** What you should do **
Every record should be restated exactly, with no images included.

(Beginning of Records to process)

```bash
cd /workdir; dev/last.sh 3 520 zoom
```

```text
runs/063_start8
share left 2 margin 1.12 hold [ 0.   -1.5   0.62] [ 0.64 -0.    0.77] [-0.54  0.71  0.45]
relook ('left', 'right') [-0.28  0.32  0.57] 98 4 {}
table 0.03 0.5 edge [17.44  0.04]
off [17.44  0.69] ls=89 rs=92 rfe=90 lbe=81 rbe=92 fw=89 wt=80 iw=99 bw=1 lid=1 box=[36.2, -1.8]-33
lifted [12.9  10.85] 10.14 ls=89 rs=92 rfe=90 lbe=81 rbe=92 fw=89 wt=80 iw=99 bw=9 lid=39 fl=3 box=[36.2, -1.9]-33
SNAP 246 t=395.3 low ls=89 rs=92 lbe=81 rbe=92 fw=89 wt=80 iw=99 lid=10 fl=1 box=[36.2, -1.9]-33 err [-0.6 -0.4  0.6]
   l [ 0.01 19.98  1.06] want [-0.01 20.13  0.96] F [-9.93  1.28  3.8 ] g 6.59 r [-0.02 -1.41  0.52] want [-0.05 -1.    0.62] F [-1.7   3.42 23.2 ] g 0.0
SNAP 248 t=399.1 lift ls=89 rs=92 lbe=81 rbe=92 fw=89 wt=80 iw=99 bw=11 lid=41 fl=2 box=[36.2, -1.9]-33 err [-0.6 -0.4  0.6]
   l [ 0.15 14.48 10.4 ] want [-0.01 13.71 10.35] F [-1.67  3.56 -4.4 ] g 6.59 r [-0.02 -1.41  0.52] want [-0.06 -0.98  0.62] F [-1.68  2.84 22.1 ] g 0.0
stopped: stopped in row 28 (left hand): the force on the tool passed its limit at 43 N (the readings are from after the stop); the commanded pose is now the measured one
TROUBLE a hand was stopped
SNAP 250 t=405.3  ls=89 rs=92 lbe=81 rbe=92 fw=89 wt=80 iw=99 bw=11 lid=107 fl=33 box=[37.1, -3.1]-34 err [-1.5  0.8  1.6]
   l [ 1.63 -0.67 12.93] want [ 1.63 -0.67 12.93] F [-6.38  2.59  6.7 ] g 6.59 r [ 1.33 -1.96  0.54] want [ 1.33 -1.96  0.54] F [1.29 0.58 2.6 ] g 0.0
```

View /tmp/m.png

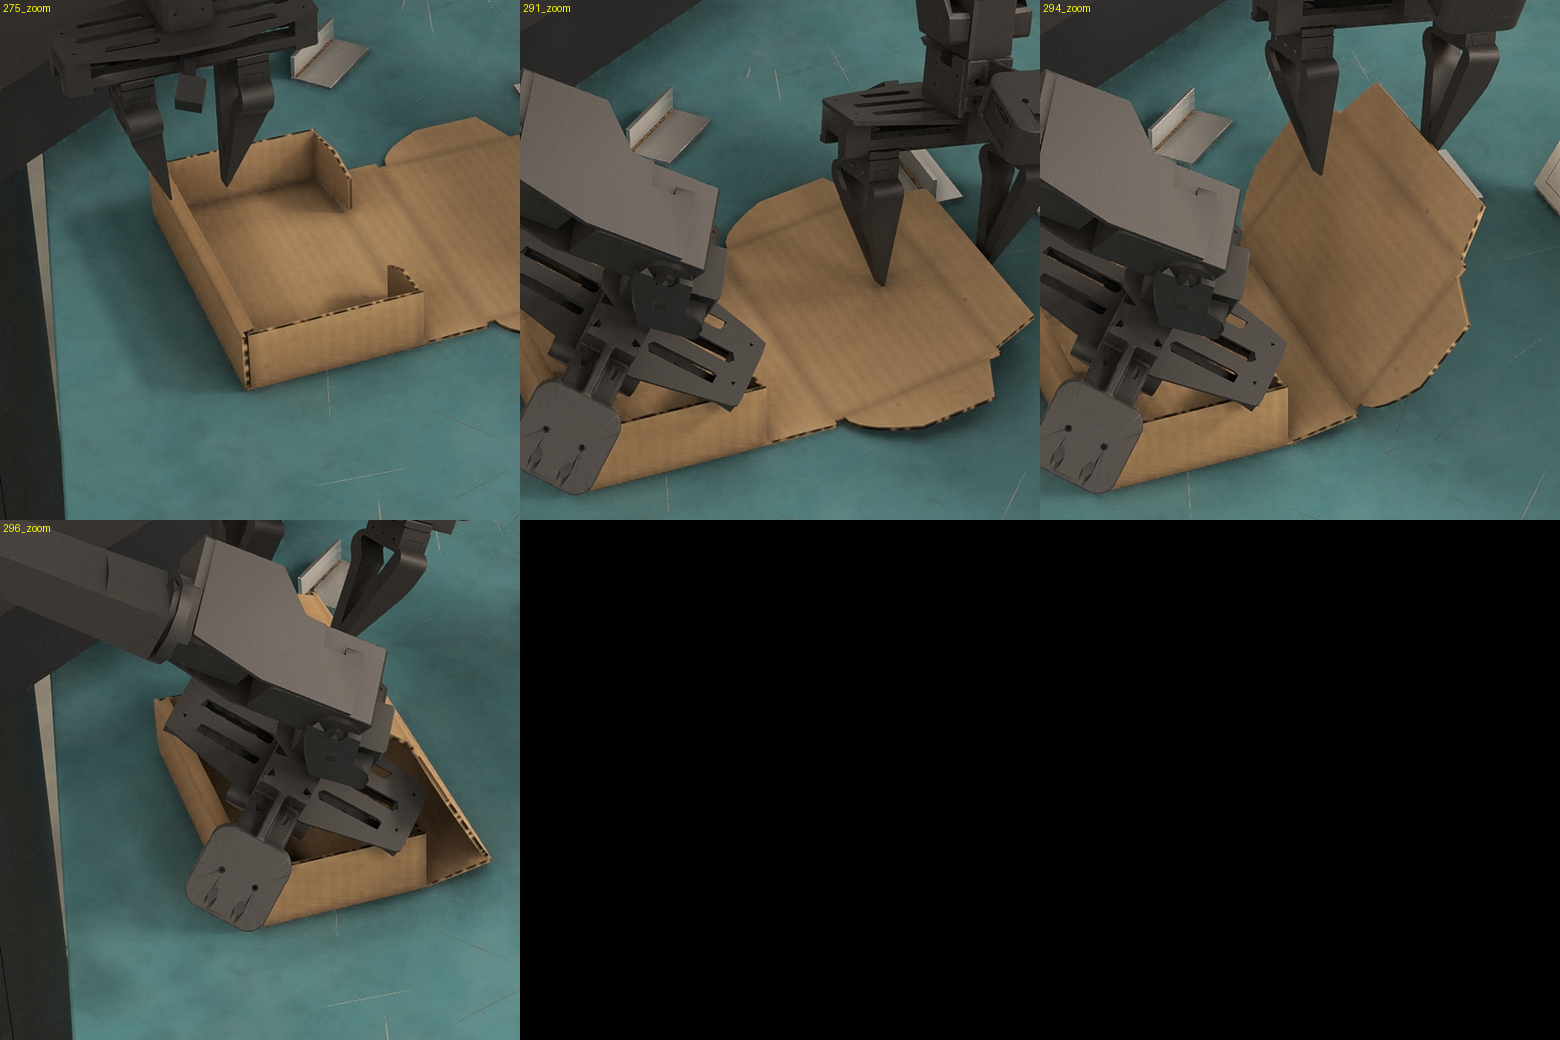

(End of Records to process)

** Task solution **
```bash
cd /workdir; dev/last.sh 3 520 zoom
```

```text
runs/063_start8
share left 2 margin 1.12 hold [ 0.   -1.5   0.62] [ 0.64 -0.    0.77] [-0.54  0.71  0.45]
relook ('left', 'right') [-0.28  0.32  0.57] 98 4 {}
table 0.03 0.5 edge [17.44  0.04]
off [17.44  0.69] ls=89 rs=92 rfe=90 lbe=81 rbe=92 fw=89 wt=80 iw=99 bw=1 lid=1 box=[36.2, -1.8]-33
lifted [12.9  10.85] 10.14 ls=89 rs=92 rfe=90 lbe=81 rbe=92 fw=89 wt=80 iw=99 bw=9 lid=39 fl=3 box=[36.2, -1.9]-33
SNAP 246 t=395.3 low ls=89 rs=92 lbe=81 rbe=92 fw=89 wt=80 iw=99 lid=10 fl=1 box=[36.2, -1.9]-33 err [-0.6 -0.4  0.6]
   l [ 0.01 19.98  1.06] want [-0.01 20.13  0.96] F [-9.93  1.28  3.8 ] g 6.59 r [-0.02 -1.41  0.52] want [-0.05 -1.    0.62] F [-1.7   3.42 23.2 ] g 0.0
SNAP 248 t=399.1 lift ls=89 rs=92 lbe=81 rbe=92 fw=89 wt=80 iw=99 bw=11 lid=41 fl=2 box=[36.2, -1.9]-33 err [-0.6 -0.4  0.6]
   l [ 0.15 14.48 10.4 ] want [-0.01 13.71 10.35] F [-1.67  3.56 -4.4 ] g 6.59 r [-0.02 -1.41  0.52] want [-0.06 -0.98  0.62] F [-1.68  2.84 22.1 ] g 0.0
stopped: stopped in row 28 (left hand): the force on the tool passed its limit at 43 N (the readings are from after the stop); the commanded pose is now the measured one
TROUBLE a hand was stopped
SNAP 250 t=405.3  ls=89 rs=92 lbe=81 rbe=92 fw=89 wt=80 iw=99 bw=11 lid=107 fl=33 box=[37.1, -3.1]-34 err [-1.5  0.8  1.6]
   l [ 1.63 -0.67 12.93] want [ 1.63 -0.67 12.93] F [-6.38  2.59  6.7 ] g 6.59 r [ 1.33 -1.96  0.54] want [ 1.33 -1.96  0.54] F [1.29 0.58 2.6 ] g 0.0
```

View /tmp/m.png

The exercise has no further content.